Modern buildings are funny things. Their proliferation has been accepted as the common typology for city forms, yet they are often perceived as a banal insertion to the city’s skyline and an impediment towards a richer public realm.

Following a recent talk at Heritage Canada’s annual conference on the adaptability of modern buildings, I was asked about the possibility (if any) of “fixing” the maligned relationship between these buildings and the public realm. I perceived this question as one that considered this association over with little chance of reconciliation.

Modernism’s indifference does not sit well with many, and it was evident that an optimistic approach on its structures’ adaptability would not be accepted with immediate enthusiasm.

In their book Collage City, Colin Rowe and Fred Koetter critiqued the city of modern architecture against the built conditions of the traditional city. With the adeptness of the ‘bricoler’, Rowe and Koetter state that these early city builders had the ingenuity to maneuver within and around the city’s built forms and spaces in order to complement and integrate with their surroundings.
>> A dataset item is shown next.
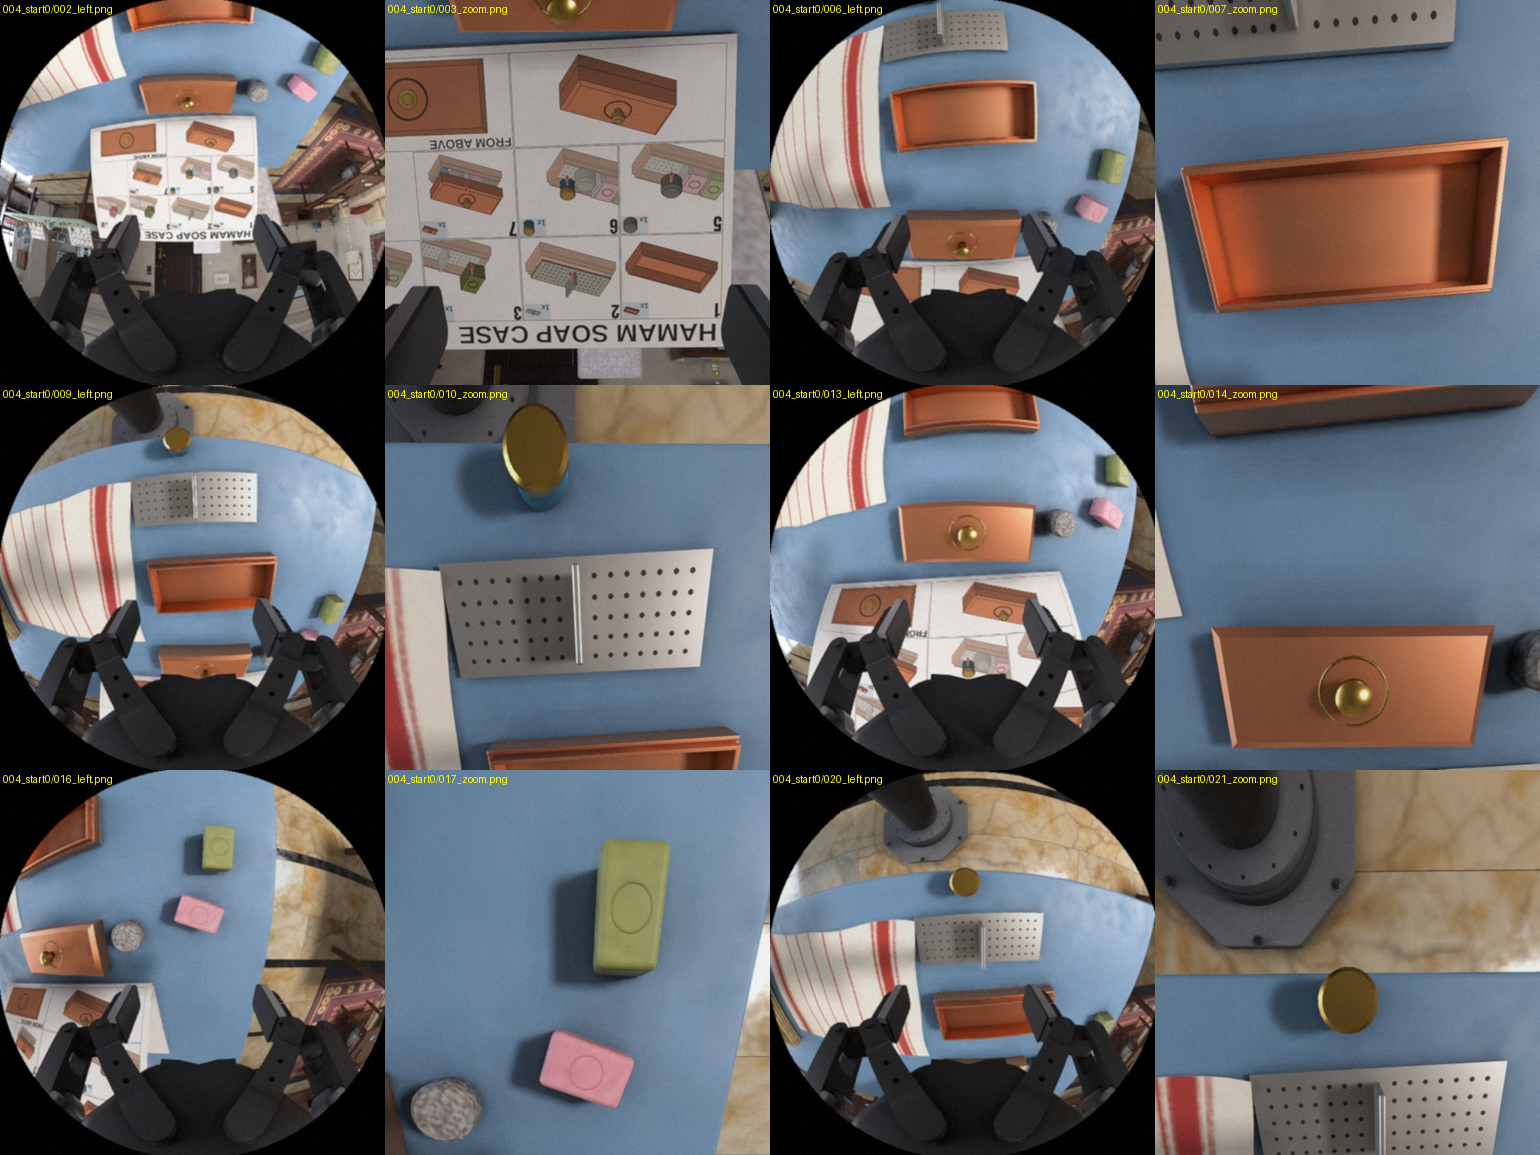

Referring to existing conditions became a moot point in the Modernists’ agenda and was largely disregarded for an opportunity to begin anew.

With some irony, it is this disregard that opportunistically positions the current generation of city builders. Presented with these latent resources, the buildings and landscapes of the recent past are now prime for reconsideration.

As they move well beyond the years of their life expectancy, the bricolers for this generation need to rethink, react to, interrogate, exploit, and most important, understand these buildings and landscapes in order to reconsider their initial ideals and to fully explore these inherited opportunities.